Assess customer needs and value perceptions.
Which of the following statements is true regarding costs? A. Variable costs vary directly with the level of sales. B. Average cost tends to decrease with accumulated production experience. C. Totals costs are the sum of long-run average costs and short-run average costs. D. Costs do not vary with different levels of production. E. Experience curve pricing is a low risk strategy.
Average cost tends to decrease with accumulated production experience.
Which of the following correctly identifies the three major pricing strategies used by marketers? A. Customer value-based pricing, cost-based pricing, and revenue-based pricing B. Customer value-based pricing, cost-based pricing, and profit-based pricing C. Customer value-based pricing, revenue-based pricing, and profit-based pricing D. Customer value-based pricing, cost-based pricing, and competition-based pricing E. Customer value-based pricing, revenue-based pricing, and competition-based pricing
Customer value-based pricing, cost-based pricing, and competition-based pricing
Which factor sets the ceiling on setting a product's price? A. Revenue B. Competitors C. Company costs D. Customer's value perceptions E. Demand
Customer's value perceptions
Which of the following statements about price is correct? A. Prices have no impact on a firm's bottom line. B. Customers have put increasing pricing pressures on many companies. C. Price is not an important competitive asset. D. Pricing is not a problem for marketing executives. E. Marketers do not a have lot of flexibility in setting and changing price.
Customers have put increasing pricing pressures on many companies.
Which of the following is true regarding the price-demand relationship? A. If demand is inelastic, a small change in price will result in a large change in demand. B. Demand and price are directly related—the higher the price, the greater the demand. C. If demand is elastic, sellers will consider lowering their price. D. Price elasticity measures how responsive price will be to a change in demand. E. A demand curve shows the number of units a company will produce in a given time period at different prices that might be charged.

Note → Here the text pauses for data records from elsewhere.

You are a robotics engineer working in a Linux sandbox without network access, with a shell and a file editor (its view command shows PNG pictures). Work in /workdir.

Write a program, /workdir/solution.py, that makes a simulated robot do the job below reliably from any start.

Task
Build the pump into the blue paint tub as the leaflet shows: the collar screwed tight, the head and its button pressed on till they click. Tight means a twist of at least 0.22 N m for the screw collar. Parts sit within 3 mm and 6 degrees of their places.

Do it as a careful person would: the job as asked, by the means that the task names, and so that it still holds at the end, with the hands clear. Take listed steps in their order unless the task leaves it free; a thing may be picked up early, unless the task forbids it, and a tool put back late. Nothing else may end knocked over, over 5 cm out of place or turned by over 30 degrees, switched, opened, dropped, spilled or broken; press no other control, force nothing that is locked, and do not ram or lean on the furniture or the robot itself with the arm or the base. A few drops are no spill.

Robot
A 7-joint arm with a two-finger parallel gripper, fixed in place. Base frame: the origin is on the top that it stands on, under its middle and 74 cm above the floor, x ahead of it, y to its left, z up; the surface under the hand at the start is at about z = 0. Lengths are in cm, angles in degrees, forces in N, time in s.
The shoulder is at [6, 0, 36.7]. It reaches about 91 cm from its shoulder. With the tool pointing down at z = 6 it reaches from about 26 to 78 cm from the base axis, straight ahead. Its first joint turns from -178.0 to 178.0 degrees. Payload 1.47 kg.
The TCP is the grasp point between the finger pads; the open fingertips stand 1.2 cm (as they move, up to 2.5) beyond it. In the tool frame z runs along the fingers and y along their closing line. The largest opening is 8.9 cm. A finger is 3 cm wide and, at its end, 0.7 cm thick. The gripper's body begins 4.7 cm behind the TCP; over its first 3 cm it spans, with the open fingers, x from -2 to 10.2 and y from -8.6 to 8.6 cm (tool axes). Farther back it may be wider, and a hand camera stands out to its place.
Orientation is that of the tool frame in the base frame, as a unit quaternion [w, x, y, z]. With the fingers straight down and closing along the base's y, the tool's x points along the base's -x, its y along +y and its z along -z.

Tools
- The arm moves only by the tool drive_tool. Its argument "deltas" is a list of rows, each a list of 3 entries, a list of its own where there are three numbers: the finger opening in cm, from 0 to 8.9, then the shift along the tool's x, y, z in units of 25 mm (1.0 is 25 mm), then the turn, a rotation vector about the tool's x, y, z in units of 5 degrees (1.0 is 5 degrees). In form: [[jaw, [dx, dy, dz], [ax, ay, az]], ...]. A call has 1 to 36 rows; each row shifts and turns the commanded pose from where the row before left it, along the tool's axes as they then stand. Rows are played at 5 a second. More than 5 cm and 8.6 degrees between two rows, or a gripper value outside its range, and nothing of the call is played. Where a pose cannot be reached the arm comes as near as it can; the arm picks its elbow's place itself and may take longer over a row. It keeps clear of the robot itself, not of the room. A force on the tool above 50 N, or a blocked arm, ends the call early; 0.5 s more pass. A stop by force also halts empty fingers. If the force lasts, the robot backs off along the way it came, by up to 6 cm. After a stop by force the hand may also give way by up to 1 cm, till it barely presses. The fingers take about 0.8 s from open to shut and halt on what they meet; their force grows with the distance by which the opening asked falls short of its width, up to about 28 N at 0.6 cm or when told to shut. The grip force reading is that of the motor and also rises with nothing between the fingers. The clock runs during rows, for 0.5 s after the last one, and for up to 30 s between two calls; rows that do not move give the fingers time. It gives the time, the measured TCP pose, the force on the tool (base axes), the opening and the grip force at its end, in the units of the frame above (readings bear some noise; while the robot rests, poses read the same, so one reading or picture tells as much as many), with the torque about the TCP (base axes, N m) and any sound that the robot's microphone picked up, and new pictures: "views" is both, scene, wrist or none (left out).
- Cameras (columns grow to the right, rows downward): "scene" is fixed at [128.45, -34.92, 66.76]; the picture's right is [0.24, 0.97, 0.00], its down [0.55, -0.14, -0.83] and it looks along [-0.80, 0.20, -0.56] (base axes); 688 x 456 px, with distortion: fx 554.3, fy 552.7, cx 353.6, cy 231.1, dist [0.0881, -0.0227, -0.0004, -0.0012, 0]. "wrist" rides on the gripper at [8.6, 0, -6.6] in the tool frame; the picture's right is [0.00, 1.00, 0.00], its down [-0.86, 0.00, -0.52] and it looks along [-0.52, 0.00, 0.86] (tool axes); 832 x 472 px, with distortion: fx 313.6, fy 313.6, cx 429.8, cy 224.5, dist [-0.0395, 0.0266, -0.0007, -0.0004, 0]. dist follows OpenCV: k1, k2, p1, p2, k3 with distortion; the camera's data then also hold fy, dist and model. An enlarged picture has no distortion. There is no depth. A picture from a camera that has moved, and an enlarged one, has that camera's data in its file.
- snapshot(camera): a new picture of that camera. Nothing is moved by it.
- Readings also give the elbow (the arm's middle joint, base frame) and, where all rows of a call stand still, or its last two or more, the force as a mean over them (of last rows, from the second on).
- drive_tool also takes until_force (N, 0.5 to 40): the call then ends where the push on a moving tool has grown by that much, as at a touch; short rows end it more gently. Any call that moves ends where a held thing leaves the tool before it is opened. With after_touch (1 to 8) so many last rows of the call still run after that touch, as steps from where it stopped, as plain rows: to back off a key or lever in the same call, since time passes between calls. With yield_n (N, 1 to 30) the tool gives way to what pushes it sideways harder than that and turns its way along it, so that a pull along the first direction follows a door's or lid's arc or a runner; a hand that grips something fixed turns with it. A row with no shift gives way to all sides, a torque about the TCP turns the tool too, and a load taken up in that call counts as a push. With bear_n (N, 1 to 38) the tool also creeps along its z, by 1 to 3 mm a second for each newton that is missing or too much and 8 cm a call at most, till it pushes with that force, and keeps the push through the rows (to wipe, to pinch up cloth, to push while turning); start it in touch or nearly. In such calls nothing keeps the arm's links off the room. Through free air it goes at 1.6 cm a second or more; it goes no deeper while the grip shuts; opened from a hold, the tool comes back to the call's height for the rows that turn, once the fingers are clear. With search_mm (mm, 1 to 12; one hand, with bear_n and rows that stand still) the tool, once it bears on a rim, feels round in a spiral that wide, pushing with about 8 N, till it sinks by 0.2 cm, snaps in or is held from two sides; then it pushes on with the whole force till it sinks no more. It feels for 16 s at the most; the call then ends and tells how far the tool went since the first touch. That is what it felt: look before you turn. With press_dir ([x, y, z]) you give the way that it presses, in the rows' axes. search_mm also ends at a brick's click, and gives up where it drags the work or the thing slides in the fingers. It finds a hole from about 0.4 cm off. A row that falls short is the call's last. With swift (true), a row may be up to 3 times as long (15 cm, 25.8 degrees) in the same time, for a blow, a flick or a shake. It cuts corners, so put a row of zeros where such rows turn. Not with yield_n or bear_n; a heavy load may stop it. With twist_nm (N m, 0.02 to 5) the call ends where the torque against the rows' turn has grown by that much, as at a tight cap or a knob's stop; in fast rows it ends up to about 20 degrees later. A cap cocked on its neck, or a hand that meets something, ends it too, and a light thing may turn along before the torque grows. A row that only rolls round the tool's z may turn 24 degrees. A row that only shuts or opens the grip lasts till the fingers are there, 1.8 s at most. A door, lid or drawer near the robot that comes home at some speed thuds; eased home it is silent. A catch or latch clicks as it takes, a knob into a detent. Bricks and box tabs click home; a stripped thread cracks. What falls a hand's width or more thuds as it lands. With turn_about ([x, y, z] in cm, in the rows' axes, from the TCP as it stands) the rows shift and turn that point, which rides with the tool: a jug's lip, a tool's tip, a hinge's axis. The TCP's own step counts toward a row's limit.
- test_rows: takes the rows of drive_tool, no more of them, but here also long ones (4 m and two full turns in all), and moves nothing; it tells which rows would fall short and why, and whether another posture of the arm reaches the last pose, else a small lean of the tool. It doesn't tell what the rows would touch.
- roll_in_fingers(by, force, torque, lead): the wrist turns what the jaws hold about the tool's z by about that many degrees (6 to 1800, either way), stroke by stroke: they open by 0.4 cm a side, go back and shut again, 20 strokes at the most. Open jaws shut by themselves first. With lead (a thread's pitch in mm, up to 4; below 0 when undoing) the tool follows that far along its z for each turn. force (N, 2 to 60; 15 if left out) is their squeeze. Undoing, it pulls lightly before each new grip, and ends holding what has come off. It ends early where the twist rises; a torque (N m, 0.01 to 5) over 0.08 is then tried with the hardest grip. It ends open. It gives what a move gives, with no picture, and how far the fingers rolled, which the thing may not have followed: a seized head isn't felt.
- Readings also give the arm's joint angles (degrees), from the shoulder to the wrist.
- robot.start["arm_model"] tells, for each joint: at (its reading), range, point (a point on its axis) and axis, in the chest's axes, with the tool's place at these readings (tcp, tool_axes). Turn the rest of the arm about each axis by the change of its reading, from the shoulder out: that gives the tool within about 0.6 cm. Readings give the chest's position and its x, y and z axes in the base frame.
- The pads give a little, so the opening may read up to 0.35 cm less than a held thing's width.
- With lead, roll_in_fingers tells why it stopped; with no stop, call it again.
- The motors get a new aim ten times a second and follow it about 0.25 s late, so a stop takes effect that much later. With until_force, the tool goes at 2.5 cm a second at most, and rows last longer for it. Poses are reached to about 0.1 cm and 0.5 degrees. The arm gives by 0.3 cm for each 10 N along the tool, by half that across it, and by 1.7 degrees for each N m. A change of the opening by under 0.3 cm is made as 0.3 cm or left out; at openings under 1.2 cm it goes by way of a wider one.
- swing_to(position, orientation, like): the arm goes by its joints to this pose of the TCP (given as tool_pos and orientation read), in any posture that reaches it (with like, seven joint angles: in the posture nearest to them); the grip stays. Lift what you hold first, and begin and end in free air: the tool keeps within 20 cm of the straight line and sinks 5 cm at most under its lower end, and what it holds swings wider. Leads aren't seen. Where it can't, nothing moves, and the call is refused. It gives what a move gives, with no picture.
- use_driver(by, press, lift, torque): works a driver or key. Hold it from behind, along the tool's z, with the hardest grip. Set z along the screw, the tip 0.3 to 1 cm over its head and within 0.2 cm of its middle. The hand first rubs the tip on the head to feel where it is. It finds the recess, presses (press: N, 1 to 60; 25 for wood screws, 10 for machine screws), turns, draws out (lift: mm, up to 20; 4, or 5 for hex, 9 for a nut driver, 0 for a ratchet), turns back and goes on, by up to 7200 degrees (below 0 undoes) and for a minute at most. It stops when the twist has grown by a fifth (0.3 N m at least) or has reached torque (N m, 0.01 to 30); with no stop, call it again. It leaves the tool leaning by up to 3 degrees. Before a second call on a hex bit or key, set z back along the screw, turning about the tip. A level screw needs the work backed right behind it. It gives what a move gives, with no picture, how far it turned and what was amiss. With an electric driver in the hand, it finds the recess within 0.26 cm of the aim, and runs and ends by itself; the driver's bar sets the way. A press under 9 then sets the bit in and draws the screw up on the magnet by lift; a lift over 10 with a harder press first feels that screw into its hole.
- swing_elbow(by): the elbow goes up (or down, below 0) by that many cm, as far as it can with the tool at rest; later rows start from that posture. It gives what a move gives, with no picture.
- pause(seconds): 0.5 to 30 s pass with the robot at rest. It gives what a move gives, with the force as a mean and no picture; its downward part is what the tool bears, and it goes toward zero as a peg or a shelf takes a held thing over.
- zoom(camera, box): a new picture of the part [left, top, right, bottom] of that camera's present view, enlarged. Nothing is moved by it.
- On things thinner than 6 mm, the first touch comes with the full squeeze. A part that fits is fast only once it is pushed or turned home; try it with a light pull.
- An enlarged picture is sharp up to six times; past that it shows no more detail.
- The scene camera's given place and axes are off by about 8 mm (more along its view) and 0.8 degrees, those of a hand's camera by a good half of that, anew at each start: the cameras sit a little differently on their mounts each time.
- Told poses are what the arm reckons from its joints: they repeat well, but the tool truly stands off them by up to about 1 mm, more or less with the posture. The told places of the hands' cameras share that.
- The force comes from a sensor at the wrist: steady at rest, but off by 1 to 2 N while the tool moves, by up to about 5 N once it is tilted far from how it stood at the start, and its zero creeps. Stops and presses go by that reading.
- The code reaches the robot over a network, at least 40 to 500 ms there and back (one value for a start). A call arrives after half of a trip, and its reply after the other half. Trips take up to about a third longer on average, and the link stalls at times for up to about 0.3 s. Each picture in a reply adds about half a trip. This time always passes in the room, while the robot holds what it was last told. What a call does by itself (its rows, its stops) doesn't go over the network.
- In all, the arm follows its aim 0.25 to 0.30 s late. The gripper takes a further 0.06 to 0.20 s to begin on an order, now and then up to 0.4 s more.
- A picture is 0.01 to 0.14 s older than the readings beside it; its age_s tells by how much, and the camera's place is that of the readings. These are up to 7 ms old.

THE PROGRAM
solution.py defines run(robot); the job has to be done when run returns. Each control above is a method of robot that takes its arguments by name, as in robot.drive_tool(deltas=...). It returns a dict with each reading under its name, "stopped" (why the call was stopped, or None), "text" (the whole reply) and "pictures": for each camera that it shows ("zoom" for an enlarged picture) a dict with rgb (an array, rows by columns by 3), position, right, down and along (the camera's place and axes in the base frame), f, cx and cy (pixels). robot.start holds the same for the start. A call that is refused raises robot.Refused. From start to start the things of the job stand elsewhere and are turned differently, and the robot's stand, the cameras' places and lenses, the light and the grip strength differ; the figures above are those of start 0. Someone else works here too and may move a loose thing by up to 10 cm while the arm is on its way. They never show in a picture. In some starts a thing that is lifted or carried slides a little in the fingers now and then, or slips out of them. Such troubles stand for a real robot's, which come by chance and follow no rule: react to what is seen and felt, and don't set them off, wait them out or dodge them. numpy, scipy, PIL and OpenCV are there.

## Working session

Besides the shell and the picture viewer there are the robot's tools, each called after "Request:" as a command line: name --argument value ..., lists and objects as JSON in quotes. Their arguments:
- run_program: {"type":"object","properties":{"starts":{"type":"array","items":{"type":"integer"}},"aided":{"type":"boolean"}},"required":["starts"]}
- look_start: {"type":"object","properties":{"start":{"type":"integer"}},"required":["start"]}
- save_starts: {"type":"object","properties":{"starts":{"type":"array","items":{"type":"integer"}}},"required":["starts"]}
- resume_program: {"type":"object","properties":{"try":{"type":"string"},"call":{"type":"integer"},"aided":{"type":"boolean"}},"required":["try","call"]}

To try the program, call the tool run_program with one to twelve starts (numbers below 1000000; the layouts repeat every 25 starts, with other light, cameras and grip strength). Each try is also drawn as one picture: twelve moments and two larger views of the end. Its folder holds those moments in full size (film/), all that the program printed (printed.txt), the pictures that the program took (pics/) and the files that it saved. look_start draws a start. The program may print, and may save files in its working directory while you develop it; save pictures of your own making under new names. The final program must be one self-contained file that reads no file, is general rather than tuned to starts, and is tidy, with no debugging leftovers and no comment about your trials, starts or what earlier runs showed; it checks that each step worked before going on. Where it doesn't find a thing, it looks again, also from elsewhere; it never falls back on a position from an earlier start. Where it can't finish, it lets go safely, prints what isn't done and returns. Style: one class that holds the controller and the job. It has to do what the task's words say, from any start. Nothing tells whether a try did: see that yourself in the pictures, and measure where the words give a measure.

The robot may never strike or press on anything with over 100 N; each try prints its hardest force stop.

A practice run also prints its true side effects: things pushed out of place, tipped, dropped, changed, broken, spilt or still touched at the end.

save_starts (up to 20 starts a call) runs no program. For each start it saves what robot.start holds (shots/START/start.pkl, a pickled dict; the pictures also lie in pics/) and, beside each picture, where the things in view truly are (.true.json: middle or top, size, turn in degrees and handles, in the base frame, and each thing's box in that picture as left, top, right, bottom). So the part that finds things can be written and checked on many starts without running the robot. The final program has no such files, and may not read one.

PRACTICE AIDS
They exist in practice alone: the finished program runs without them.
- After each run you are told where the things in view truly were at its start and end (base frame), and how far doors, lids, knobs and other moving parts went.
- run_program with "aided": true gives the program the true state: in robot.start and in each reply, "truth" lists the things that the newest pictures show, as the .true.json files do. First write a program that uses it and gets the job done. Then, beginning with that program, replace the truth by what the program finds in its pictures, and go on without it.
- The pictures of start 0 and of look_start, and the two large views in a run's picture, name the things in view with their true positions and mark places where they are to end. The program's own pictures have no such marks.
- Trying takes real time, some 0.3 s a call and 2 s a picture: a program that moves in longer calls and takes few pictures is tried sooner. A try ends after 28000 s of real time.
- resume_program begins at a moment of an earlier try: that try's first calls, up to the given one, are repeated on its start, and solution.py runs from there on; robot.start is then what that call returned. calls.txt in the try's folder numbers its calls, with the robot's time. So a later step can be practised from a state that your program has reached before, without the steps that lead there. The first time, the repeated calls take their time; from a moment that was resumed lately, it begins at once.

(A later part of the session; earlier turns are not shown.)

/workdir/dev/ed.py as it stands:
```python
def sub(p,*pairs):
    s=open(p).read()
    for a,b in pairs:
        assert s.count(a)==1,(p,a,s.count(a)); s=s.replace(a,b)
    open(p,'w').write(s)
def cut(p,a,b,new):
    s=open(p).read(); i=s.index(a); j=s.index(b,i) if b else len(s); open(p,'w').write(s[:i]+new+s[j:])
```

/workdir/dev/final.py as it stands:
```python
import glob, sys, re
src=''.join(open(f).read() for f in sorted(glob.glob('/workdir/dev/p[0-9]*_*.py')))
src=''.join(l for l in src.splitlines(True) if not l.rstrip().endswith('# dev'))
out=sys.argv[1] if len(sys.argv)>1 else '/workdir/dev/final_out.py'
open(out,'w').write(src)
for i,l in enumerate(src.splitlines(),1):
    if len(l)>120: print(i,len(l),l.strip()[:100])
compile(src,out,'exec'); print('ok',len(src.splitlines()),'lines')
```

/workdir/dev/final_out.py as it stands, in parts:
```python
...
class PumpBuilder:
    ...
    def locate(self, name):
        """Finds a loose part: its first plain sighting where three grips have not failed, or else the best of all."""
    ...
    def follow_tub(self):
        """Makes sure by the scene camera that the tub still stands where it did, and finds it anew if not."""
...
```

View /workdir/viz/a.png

If demand is elastic, sellers will consider lowering their price.
Which of the following statements regarding customer value-based pricing is correct? A. Customer value-based strategy begins with determining product costs. B. Using this strategy, marketers first design the product and marketing program, then set the price. C. In using this strategy, companies often find it hard to measure the value customers attach to their product. D. This strategy is seldom used because buyers rarely consider perceived value when evaluating a product's price. E. Using this strategy, marketers must convince buyers that the product's value at that price justifies its purchase.
In using this strategy, companies often find it hard to measure the value customers attach to their product.
Which type of market consists of many buyers and sellers trading over a range of prices rather than a single market price? A. Pure monopoly B. Uniform commodities C. Monopolistic competition D. Oligopolistic competition E. Pure competition
Monopolistic competition
Which factor sets the floor on setting a product's price? A. Product costs B. Competitors C. Revenue D. Demand E. Customer's value perceptions
Product costs
In which type of market does no buyer or seller have much impact on setting the going market price? A. Oligopolistic competition B. Pure competition C. Pure monopoly D. B2B market E. Monopolistic competition
Pure competition
Beyond the nature of the market, demand, and the economy, what other factors in a firm's external environment must a company consider when setting prices? A. The company's overall marketing strategy and selecting target markets B. Resellers, the government, and social concerns C. The government, resellers, and profit objectives D. Resellers, the government, and the marketing mix E. The company's overall marketing strategy and marketing mix
Resellers, the government, and social concerns
What is target costing? A. Setting a price and then setting costs that will ensure that the price is met B. Designing a product, then determining its cost and price C. Basing price on customer perceptions of cost D. Pricing products without any consideration to costs E. Setting acceptable costs and then setting the price
Setting a price and then setting costs that will ensure that the price is met
How is price determined using cost-plus pricing? A. The price is set based on competitor's prices. B. The price is set by determining the customer's value perceptions. C. The price is set by adding a standard mark-up to the cost of the product. D. The price is set so that total revenue covers total costs. E. The price is set based on demand.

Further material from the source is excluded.